Конечно, покупка имения семейством Дервиз-Симонович не решала для Серова проблемы независимости и самостоятельности, но все же была чем-то вроде отдушины, чем-то почти своим, семейным…
Началось это, однако, с событий далеко не радостных.
Живя все последние годы в Сябринцах, Валентина Семеновна детей своих от Немчинова поместила в Петербурге у сестры. Было их двое: дочь Надя – Надя маленькая, как называли ее в отличие от Нади Симонович, и сын Саша, тихий и милый мальчик, очень талантливый. Как и старший его брат, любил он рисовать, причем особенно – лошадей, и рисовал замечательно. В декабре 1885 года он скоропостижно умер, сгорел чуть ли не в несколько часов от какой-то скоротечной формы скарлатины. Аделаида Семеновна так была потрясена случившимся, что собралась в одну ночь и бежала из Петербурга в село Едимоново на берегу Волги, где находилась первая в России сыроварня, директором которой был Николай Васильевич Верещагин, брат художника. Аделаида Семеновна познакомилась с ним давно, в Швейцарии, куда ездила с мужем к Герцену. Николай же Васильевич изучал в Швейцарии сыроварение.
С Петербургом решено было покончить навсегда. «Понемножку всех собирают поближе к Едимонову, – пишет Серов невесте весной 1886 года, – Колю хотят поместить в тверскую реальную гимназию, Варвару – в Москву. Дервизы тоже, вероятно, будут неподалеку, может быть, и ты приедешь?»
Летом в Едимоново съехались все Симоновичи, приехала Леля Трубникова, приехал Серов, приехала Валентина Семеновна с решением поселиться здесь окончательно, привезла с собой рояль и фисгармонию, библиотеку Александра Николаевича и весь его архив: рукописи, неизданные романсы, чтобы подготовить все для печати.
Но точно рок какой-то преследовал эту женщину.

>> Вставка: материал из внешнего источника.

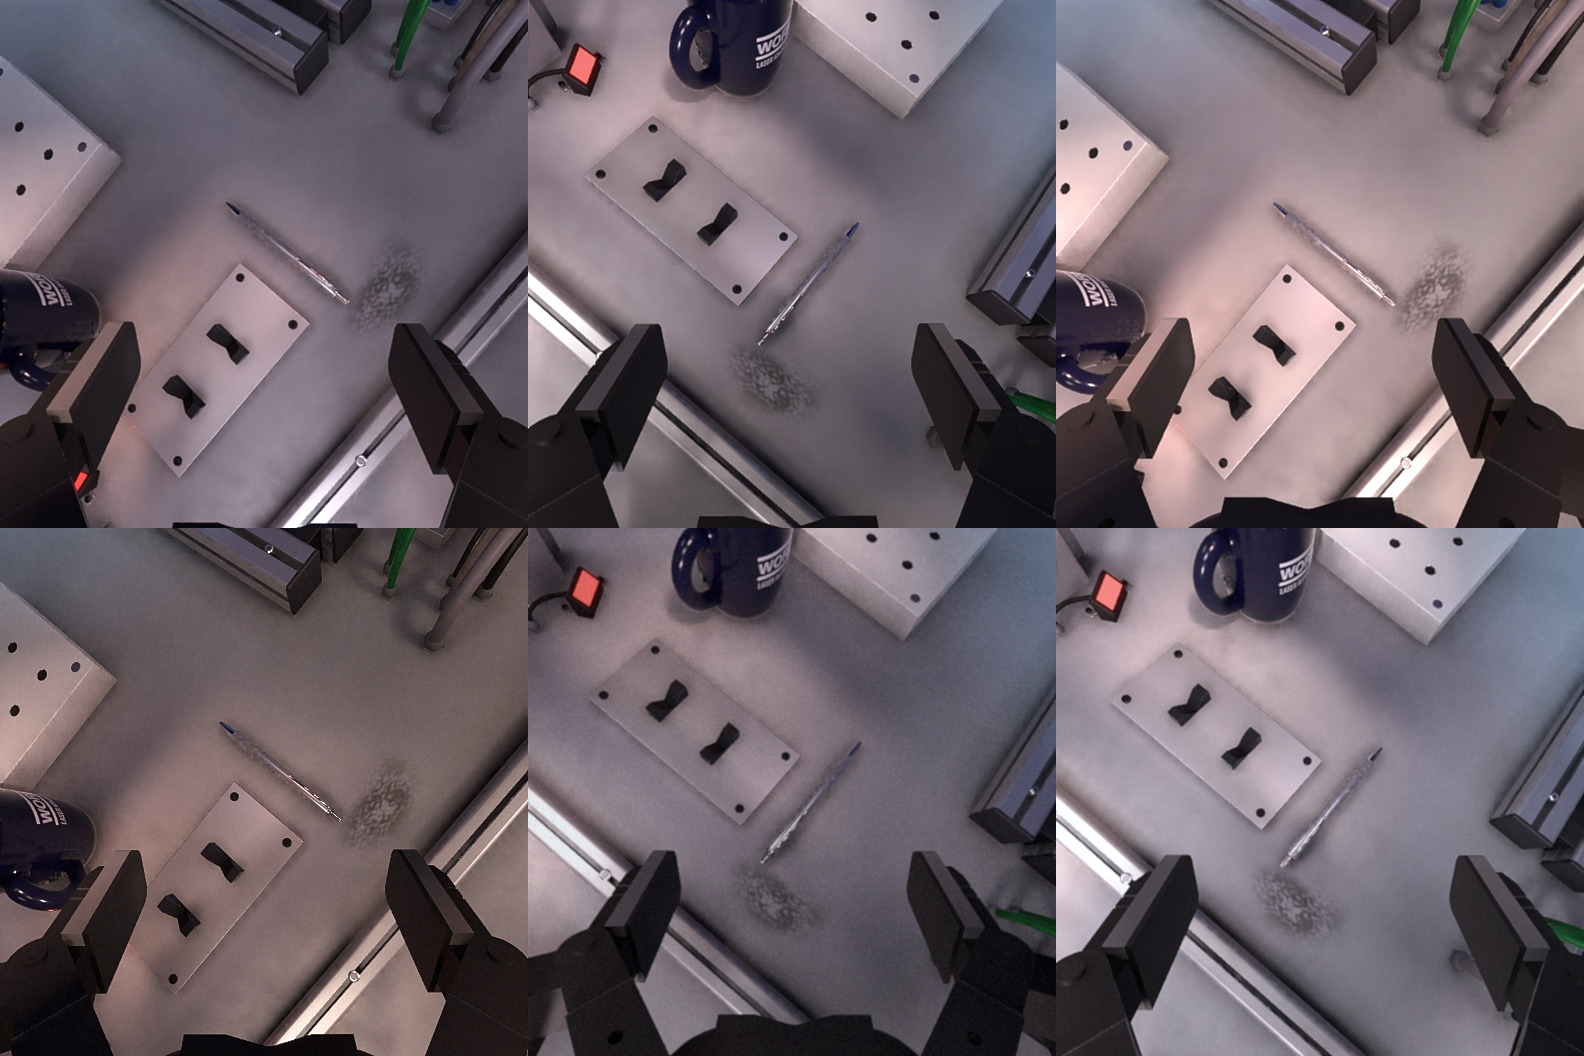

Видно, недостаточно было ей потерять двух мужей и сына; через год после того, как поселилась она в Едимонове и начала уже приходить в себя, забываться в творчестве, которое всегда было для нее спасительным, во время пожара, уничтожившего полдеревни, сгорел и тот дом, где она жила, а с домом все ее имущество и все рукописи Александра Николаевича. Она вышла из огня в чем стояла, держа в одной руке дочь, а в другой – корзиночку с партитурой своей новой оперы.